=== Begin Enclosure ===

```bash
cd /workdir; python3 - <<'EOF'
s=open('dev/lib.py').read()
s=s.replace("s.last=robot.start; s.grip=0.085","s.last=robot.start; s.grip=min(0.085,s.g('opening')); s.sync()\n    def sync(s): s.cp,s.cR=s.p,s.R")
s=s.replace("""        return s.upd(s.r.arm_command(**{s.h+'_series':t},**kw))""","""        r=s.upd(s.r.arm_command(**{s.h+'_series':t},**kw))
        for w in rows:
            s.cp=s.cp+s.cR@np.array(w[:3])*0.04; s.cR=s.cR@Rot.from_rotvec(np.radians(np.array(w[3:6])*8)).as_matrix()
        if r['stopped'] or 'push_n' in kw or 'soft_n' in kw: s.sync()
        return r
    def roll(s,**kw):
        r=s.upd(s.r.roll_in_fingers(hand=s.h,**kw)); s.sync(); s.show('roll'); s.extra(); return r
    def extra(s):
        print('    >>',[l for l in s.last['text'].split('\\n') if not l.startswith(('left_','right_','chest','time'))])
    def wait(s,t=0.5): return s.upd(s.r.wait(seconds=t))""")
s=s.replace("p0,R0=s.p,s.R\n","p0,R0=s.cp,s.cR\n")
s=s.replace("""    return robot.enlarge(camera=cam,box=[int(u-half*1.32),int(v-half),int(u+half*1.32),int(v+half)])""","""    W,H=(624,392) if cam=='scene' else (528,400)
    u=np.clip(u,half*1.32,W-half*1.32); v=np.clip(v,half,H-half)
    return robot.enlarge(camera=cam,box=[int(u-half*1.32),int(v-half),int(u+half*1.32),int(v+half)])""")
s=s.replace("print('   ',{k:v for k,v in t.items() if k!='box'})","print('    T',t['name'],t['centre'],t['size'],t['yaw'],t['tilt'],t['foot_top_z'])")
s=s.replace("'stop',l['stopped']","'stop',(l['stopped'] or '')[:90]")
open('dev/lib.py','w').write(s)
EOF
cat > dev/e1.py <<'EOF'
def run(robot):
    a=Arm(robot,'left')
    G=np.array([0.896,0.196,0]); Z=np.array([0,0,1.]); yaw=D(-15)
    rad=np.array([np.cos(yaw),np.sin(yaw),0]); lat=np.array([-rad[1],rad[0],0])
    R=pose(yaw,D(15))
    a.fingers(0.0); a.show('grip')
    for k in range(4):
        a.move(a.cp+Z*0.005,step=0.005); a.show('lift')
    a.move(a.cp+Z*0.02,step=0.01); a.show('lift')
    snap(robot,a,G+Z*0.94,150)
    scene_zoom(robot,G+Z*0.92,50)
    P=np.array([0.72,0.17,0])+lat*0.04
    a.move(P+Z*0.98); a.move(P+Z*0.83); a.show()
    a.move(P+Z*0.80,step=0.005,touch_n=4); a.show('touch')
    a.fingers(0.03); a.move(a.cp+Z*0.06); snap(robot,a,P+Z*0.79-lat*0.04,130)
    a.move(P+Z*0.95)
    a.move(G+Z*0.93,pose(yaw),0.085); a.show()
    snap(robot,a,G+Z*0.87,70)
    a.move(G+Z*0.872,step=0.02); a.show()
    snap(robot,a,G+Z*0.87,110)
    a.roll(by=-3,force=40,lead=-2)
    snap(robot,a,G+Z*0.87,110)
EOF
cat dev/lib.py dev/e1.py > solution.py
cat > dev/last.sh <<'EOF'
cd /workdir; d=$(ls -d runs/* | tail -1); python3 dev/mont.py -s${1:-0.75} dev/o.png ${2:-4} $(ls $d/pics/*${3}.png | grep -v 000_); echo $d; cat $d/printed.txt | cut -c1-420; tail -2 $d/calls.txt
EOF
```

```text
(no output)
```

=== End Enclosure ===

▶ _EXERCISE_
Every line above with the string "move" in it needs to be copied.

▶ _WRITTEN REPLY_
        a.move(a.cp+Z*0.005,step=0.005); a.show('lift')
    a.move(a.cp+Z*0.02,step=0.01); a.show('lift')
    a.move(P+Z*0.98); a.move(P+Z*0.83); a.show()
    a.move(P+Z*0.80,step=0.005,touch_n=4); a.show('touch')
    a.fingers(0.03); a.move(a.cp+Z*0.06); snap(robot,a,P+Z*0.79-lat*0.04,130)
    a.move(P+Z*0.95)
    a.move(G+Z*0.93,pose(yaw),0.085); a.show()
    a.move(G+Z*0.872,step=0.02); a.show()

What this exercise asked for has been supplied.